Note that this is effectively reinventing contextlib's simpler suppress context manager:

class suppress:
    """Context manager to suppress specified exceptions

    After the exception is suppressed, execution proceeds with the next
    statement following the with statement.

         with suppress(FileNotFoundError):
             os.remove(somefile)
         # Execution still resumes here if the file was already removed
    """

    def __init__(self, *exceptions):
        self._exceptions = exceptions

    def __enter__(self):
        pass

    def __exit__(self, exctype, excinst, exctb):
        return exctype is not None and issubclass(exctype, self._exceptions)

Decorators can also be applied to class. There's not much difference in the behavior:

@decorator
class Foo:
    pass

Is equivalent to:

class Foo:
    pass
Foo = decorator(Foo)

Since the class object Foo is just an object, I'll let as an exercise to the reader to imagine what you can do with a class decorator.

Use cases

Decorators are an extremely versatile tool. Here's some examples:

  • Celery uses them to define tasks from Python functions.
  • Flask uses them to attach routing metadata (such as method and URL) to Python functions.
  • Flask-cache uses them to cache the result of functions. It hashes the parameters to get the caching key.
  • Mock uses them to define the context in which a specific object will be mocked.
  • SQLAlchemy uses them for all sorts of different use. One of the most interesting one is hybrid_attribute, which basically lets you define an attribute once that can be used both as a class attribute and as an instance attribute.

Further reading

List, dict, set comprehensions

What are they?

Just a simpler way to define list/dict/set:

>>> [str(i) for i in range(4)]
['0', '1', '2', '3']
>>> {key: str(key) for key in range(4)}
{0: '0', 1: '1', 2: '2', 3: '3'}
>>> {i % 2 for i in range(10)}
{0, 1}

Note that they can be nested as well:

>>> [[(i, j) for i in range(2)] for j in range(2)]
[[(0, 0), (1, 0)], [(0, 1), (1, 1)]]

This is just an example - the itertools module provides simpler ways to do this.

Use cases

List/dict/set comprehensions can provide a more readable way to create simple list, especially for math.

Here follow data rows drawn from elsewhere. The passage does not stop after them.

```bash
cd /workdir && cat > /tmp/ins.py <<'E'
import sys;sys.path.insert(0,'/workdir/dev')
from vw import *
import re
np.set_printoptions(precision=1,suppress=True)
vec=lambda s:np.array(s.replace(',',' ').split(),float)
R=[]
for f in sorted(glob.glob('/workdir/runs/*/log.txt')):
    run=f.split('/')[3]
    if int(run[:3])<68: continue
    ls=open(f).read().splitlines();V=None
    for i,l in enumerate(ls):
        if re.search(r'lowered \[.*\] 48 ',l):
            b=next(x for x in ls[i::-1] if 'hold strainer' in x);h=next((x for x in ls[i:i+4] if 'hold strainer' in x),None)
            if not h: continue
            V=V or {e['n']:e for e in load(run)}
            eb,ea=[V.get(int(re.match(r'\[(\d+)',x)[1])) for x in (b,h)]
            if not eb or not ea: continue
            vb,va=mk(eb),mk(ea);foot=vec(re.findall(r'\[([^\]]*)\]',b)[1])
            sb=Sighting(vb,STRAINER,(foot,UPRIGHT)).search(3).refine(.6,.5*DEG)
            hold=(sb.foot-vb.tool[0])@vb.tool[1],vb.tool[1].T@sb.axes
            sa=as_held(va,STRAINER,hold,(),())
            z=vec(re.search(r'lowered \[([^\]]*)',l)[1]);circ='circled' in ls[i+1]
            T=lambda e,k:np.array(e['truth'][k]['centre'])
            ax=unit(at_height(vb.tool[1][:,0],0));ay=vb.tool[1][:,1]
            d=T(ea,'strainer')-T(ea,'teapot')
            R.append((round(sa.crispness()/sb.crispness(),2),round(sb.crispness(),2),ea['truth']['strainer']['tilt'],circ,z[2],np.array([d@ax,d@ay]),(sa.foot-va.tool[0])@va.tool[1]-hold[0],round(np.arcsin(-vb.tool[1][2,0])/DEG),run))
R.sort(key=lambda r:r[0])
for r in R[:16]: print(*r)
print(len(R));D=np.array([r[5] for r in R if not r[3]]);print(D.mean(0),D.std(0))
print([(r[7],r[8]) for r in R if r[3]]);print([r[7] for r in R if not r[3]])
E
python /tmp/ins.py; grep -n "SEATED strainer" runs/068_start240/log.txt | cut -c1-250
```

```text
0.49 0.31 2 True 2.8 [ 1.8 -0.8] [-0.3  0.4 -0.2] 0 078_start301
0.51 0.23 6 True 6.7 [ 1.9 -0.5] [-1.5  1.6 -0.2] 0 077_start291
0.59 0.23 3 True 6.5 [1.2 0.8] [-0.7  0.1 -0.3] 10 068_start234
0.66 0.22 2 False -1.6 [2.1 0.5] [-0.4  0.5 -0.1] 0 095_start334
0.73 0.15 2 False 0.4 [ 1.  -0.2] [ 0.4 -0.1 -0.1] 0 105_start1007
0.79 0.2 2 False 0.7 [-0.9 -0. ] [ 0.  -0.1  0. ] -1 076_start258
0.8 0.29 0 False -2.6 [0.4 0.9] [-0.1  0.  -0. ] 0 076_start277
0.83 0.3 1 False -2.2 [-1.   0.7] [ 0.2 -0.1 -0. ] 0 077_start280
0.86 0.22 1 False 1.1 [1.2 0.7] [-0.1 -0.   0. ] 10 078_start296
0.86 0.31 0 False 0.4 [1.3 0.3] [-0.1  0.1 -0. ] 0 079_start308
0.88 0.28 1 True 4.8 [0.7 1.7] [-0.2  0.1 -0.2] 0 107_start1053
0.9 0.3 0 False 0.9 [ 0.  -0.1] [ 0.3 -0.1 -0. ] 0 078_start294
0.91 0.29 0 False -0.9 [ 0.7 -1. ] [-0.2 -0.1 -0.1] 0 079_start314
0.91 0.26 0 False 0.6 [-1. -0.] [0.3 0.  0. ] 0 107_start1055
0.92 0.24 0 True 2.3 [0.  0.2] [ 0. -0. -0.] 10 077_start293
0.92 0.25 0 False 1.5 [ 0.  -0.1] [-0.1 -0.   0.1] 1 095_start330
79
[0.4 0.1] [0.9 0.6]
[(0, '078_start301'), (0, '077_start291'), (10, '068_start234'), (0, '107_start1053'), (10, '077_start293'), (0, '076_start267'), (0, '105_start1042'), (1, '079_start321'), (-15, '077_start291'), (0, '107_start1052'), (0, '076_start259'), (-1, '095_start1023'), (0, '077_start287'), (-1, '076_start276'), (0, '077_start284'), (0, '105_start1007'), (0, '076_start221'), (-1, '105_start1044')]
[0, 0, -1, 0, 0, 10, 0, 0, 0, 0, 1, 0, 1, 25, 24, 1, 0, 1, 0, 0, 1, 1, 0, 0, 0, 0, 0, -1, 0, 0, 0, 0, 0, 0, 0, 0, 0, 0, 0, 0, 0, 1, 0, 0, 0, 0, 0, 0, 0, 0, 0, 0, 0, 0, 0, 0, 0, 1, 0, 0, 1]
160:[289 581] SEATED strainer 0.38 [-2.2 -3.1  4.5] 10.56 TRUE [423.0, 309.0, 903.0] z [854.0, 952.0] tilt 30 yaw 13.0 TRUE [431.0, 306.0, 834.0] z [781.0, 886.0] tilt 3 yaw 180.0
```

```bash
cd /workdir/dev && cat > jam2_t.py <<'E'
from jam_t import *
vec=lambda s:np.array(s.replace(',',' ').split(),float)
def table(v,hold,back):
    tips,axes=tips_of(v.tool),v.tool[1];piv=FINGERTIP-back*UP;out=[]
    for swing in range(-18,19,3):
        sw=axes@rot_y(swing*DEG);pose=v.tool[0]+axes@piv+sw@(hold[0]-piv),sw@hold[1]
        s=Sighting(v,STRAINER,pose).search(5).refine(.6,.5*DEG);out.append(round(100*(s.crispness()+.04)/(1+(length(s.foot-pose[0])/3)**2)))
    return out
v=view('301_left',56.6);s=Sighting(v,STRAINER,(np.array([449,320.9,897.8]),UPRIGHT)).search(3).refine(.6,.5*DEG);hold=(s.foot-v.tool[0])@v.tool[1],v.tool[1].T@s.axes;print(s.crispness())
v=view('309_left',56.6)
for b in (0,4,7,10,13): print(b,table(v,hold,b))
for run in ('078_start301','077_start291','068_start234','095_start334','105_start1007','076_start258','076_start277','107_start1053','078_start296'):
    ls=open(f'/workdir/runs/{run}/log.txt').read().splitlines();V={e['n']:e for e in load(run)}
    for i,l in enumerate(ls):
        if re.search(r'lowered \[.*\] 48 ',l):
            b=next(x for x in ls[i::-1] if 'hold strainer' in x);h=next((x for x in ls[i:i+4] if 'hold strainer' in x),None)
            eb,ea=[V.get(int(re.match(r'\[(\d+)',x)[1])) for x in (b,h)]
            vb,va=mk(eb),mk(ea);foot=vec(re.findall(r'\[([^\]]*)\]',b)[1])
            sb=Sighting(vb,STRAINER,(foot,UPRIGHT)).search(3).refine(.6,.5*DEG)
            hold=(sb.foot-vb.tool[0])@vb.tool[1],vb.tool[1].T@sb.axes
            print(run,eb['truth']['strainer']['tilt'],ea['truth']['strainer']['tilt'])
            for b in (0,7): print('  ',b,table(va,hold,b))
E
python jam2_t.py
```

They lower the readability when used for complex data structures, in which case it's usually better to use a plain loop.

>>> my_dict = {str(i): [j % 2 for j in range(i)] for i in range(2)}
>>> my_dict2 = {}
>>> for i in range(2):
...     value = []
...     for j in range(i):
...         value.append(j % 2)
...     my_dict2[str(i)] = value
>>> my_dict == my_dict2
True

This is just an example but sometimes it's a better idea to be more verbose.

Further reading

Iterators

What are they?

What's an iterator? It's a class that can be iterated upon. Iterator objects define the method __next__() (next in Python 2) which will be called for each iteration, raising StopIteration when it's finished.

Note that when you do a for loop over a container, the container is guaranteed to be the iterator. Python first calls iter() over the container (which effectively calls the __iter__() magic method on the object), and use the returned object as the iterator. In practice, most objects return themselves in __iter__() and override the __next__() method.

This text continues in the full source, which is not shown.